It's no secret that scientific research has proven that exposure to classical music is inextricably linked to improved test scores, discipline, time management, and problem-solving skills. The nation-wide craze over the Mozart Effect a few years back is but one example of how receptive the public is to the power of music, but the results of this study (25 years in the making) barely graze the surface of what researchers could discover about the benefits of music in the years to come. And, according to a Gallup poll conducted in 2003, few Americans will dispute the need for music education in schools. In fact, 95% of participants said that music is a key component to a well-rounded education, and more than 75% feel that music education should be mandatory.
The announcement of these proposed budget cuts leaves many directors feeling overwhelmed and helpless, and some think the only thing left to do is to step back and fervently hope for a favorable outcome. However, there are many ways that directors, students, and parents can raise public awareness and convince school boards that their music program is not only important, but necessary. Countless numbers of people either played in a band or sang in a choir while they were in school and are often outraged to learn that these programs may no longer be available for students, but many do not realize the extent of these budget cuts until after they have already taken effect. Those directly affected by these changes should take it upon themselves to voice their objections, stress the importance of the program's survival, and fight to keep music in schools.

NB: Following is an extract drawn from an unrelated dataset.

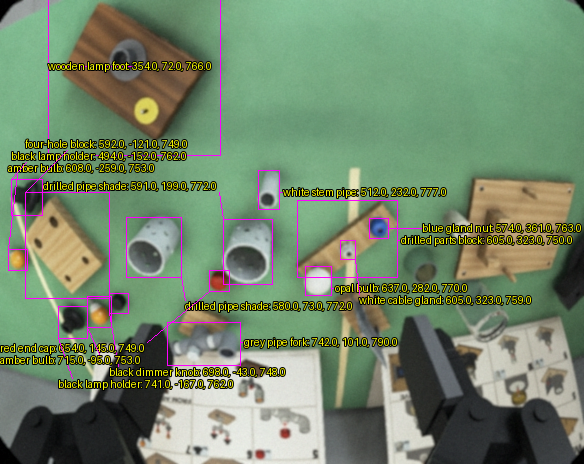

In most communities, the general public is exposed to the marching and pep bands more frequently than the concert band, but having people hear the band perform (in any context) and see just how many students enjoy taking part in the ensembles is the most effective tool of persuasion that directors have at their disposal. Something as simple as carrying signs or banners during a parade that say, for example, ASave our Band! Vote No on Referendum #140" or dressing the pep band in t-shirts or sandwich boards with similar pleas raises additional awareness and gets people talking about the issue at hand. Arranging a benefit concert at a local shopping mall or a plaza in the middle of a busy business district during lunch hours is another way to attract attention. Band parents or students could set up a table to take donations and explain their problems with the budget proposal to anyone who is willing to listen.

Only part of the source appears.